Here $a\in U_{ad}:=\{a\in L^{\infty}(\Omega)\}$ the unknown coefficient field, $u_d$ denotes (possibly noisy) data, $f\in H^{-1}(\Omega)$ a given force, and $\gamma\ge 0$ the regularization parameter.

The variational (or weak) form of the state equation:

Find $u\in H_0^1(\Omega)$ such that $(a\nabla u,\nabla v) - (f,v) = 0, \text{ for all } v\in H_0^1(\Omega),$ where $H_0^1(\Omega)$ is the space of functions vanishing on $\partial\Omega$ with square integrable derivatives. Here, $(\cdot\,,\cdot)$ denotes the $L^2$-inner product, i.e, for scalar functions $u,v$ defined on $\Omega$ we denote $(u,v) := \int_\Omega u(x) v(x) \,dx$.

Optimality System:

The Lagrangian functional $\mathscr{L}:L^\infty(\Omega)\times H_0^1(\Omega)\times H_0^1(\Omega)\rightarrow \mathbb{R}$, which we use as a tool to derive the optimality system, is given by

$$ \mathscr{L}(a,u,p):= \frac{1}{2}(u-u_d,u-u_d) + \frac{\gamma}{2}(\nabla a, \nabla a) + (a\nabla u,\nabla p) - (f,p). $$

The Lagrange multiplier theory shows that, at a solution all variations of the Lagrangian functional with respect to all variables must vanish.
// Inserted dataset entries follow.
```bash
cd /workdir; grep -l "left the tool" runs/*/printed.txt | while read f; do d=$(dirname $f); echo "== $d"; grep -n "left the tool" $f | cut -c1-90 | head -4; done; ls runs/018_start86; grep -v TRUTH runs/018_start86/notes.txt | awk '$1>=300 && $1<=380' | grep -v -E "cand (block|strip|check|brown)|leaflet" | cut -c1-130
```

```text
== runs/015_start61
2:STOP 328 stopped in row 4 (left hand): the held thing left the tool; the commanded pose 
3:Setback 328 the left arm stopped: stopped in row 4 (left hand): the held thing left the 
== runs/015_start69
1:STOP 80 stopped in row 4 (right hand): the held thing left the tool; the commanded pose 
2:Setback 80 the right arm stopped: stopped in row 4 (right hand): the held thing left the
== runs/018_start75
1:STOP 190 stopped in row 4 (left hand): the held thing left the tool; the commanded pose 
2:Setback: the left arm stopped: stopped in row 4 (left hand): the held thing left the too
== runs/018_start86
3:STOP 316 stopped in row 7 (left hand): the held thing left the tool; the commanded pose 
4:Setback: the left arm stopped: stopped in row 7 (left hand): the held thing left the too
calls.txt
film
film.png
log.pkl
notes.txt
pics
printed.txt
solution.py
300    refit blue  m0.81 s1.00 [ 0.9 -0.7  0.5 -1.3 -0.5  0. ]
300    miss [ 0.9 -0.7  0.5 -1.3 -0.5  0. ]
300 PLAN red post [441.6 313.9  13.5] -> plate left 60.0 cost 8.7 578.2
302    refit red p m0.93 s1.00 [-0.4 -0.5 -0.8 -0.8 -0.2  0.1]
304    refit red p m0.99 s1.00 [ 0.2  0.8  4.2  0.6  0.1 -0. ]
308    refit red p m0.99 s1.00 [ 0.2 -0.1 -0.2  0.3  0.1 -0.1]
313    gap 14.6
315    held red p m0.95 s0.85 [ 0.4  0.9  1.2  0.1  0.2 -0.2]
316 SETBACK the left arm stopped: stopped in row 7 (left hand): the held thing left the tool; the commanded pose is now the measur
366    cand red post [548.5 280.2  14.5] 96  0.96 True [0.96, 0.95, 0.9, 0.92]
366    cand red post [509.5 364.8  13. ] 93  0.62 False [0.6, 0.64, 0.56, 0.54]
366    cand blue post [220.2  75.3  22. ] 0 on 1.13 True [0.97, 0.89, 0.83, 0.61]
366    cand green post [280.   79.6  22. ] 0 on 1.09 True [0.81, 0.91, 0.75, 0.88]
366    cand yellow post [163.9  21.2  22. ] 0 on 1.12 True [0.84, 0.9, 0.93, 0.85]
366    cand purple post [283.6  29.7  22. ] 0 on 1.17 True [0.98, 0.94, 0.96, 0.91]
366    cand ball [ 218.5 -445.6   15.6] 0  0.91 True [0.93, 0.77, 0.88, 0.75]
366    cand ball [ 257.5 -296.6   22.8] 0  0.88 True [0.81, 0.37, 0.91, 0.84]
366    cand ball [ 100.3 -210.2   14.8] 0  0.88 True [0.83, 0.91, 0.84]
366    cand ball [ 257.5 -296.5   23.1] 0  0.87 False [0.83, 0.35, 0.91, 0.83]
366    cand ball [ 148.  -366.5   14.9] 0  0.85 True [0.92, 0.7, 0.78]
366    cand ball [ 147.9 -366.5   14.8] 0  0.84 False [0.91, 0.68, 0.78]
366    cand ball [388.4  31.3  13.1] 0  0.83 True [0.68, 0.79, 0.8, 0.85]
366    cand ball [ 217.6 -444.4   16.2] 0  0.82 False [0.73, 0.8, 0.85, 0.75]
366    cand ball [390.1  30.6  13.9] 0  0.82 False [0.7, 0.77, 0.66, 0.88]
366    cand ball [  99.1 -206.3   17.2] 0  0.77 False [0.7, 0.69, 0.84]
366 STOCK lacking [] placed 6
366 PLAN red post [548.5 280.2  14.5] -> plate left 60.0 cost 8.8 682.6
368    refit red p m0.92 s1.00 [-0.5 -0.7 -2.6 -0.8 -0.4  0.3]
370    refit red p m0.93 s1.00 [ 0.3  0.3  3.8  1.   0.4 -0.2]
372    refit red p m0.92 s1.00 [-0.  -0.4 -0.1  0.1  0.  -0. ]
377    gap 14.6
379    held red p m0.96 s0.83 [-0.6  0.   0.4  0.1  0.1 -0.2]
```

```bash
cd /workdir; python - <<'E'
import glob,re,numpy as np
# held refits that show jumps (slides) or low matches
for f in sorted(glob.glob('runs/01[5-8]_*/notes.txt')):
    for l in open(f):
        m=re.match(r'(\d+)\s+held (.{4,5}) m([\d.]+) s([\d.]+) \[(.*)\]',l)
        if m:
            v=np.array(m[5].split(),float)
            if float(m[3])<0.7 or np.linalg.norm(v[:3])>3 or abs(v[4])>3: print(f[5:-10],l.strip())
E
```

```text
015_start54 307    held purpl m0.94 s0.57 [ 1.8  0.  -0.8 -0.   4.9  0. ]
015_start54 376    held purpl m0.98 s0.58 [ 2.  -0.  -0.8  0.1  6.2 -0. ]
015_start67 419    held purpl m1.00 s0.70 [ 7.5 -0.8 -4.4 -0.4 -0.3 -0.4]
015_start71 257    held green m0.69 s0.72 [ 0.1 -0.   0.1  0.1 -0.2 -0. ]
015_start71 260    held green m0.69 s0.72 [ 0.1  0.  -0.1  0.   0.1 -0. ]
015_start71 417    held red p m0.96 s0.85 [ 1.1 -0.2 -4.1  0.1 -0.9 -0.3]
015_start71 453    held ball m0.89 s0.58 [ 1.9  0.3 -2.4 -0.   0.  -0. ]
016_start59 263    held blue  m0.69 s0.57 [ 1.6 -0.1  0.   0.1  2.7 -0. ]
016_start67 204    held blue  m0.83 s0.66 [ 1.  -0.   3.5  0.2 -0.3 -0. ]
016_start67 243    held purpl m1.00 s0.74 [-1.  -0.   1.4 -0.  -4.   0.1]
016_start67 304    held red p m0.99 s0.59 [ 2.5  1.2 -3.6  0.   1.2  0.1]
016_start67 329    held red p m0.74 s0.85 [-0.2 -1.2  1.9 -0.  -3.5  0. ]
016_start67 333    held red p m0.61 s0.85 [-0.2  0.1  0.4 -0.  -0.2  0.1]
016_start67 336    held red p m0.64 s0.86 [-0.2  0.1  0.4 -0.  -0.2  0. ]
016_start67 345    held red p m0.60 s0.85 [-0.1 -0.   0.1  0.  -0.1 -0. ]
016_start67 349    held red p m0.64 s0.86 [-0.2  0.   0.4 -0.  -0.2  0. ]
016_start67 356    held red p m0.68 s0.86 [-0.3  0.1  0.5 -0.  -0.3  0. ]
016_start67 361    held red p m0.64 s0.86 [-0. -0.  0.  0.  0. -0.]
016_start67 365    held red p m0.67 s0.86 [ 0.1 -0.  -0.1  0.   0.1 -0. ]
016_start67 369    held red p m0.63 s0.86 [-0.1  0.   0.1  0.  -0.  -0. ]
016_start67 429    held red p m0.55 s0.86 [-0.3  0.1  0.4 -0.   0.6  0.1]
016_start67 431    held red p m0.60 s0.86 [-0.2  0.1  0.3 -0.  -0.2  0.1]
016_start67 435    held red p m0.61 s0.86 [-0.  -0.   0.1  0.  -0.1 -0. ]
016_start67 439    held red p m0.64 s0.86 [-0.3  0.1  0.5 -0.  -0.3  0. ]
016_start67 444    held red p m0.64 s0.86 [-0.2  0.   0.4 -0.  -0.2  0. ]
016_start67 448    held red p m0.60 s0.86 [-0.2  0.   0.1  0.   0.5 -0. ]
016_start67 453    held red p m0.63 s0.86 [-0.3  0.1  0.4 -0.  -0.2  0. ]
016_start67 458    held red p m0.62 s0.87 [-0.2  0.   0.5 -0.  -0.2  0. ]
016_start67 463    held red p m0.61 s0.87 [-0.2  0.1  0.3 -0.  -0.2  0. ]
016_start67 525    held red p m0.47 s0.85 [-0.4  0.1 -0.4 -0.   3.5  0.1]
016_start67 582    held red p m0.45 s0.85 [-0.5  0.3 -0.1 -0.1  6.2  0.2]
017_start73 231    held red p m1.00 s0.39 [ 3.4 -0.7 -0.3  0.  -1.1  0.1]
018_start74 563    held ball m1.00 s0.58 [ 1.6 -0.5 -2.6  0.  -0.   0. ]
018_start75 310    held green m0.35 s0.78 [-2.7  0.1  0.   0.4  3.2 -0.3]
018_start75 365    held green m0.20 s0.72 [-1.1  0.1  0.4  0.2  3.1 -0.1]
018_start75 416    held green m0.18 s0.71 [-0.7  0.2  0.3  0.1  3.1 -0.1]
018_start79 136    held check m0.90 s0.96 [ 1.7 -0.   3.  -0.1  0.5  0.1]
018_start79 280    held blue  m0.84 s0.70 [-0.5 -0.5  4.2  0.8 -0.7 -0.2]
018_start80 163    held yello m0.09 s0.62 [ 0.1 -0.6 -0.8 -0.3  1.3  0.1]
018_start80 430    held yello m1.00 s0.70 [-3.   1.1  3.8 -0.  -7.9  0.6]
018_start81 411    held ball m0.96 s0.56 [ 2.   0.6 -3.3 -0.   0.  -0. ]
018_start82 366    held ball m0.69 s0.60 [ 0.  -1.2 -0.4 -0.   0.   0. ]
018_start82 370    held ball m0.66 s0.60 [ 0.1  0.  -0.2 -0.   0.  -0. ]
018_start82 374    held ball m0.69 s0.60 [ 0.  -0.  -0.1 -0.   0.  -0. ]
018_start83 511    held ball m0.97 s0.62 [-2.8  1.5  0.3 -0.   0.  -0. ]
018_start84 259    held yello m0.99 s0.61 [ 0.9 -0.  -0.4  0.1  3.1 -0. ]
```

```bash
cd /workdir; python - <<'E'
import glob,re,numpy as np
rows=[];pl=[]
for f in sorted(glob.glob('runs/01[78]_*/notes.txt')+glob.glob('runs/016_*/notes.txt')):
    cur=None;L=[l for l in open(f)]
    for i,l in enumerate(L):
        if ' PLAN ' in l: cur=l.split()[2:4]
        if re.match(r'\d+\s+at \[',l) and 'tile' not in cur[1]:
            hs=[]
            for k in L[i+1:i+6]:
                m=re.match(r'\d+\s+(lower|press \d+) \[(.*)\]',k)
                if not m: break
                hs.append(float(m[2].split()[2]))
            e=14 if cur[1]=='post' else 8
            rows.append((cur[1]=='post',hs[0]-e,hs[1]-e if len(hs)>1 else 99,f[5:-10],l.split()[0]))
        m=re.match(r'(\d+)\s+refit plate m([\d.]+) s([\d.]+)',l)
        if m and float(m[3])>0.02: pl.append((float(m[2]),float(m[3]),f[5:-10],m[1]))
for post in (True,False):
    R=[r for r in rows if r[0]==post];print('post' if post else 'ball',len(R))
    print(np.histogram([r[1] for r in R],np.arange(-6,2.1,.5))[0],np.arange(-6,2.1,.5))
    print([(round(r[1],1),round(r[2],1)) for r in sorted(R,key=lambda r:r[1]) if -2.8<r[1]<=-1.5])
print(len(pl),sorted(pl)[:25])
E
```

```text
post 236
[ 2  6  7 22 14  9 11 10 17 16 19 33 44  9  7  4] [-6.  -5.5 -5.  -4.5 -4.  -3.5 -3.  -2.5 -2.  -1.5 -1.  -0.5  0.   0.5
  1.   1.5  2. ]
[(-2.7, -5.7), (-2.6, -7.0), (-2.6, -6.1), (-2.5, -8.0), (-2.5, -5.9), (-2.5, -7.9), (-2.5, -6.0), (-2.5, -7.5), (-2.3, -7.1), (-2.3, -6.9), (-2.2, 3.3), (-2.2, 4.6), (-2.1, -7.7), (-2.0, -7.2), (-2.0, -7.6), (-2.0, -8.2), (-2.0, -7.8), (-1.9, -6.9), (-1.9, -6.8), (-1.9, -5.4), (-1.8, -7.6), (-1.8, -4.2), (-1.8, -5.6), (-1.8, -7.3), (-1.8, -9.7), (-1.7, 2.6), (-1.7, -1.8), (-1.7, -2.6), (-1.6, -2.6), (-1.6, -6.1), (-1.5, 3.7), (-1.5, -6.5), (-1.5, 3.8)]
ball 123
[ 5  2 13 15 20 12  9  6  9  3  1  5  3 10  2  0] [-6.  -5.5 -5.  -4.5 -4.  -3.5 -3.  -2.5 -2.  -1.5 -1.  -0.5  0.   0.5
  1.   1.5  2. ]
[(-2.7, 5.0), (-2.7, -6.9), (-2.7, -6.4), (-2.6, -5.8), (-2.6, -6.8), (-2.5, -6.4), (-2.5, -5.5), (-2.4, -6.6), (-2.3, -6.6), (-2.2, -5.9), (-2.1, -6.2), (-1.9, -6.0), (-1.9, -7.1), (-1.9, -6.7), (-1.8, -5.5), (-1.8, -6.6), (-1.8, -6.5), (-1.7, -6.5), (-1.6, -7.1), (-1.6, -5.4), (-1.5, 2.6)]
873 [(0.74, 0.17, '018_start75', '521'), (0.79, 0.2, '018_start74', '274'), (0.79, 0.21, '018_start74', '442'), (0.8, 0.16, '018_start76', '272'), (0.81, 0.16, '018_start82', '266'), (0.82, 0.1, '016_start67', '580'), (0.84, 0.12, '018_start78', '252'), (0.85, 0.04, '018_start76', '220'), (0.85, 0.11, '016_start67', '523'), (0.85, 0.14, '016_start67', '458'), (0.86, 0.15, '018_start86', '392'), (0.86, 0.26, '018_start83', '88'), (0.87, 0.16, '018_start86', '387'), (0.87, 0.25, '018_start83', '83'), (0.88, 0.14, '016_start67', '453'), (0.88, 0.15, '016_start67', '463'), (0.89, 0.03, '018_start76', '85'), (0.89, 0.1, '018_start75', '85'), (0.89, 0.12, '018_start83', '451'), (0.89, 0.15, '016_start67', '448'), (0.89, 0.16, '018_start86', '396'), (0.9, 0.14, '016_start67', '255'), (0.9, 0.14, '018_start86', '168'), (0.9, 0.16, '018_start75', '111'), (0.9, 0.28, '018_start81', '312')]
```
These variations of $\mathscr{L}$ with respect to $(p,u,a)$ in directions $(\tilde{u}, \tilde{p}, \tilde{a})$ are given by

$$ \begin{alignat}{2} \mathscr{L}_p(a,u,p)(\tilde{p}) &= (a\nabla u, \nabla \tilde{p}) - (f,\tilde{p}) &&= 0,\\ \mathscr{L}_u(a,u,p)(\tilde{u}) &= (a\nabla p, \nabla \tilde{u}) + (u-u_d,\tilde{u}) && = 0,\\ \mathscr{L}_a(a,u,p)(\tilde{a}) &= \gamma(\nabla a, \nabla \tilde{a}) + (\tilde{a}\nabla u, \nabla p) &&= 0, \end{alignat} $$

where the variations $(\tilde{u}, \tilde{p}, \tilde{a})$ are taken from the same spaces as $(u,p,a)$.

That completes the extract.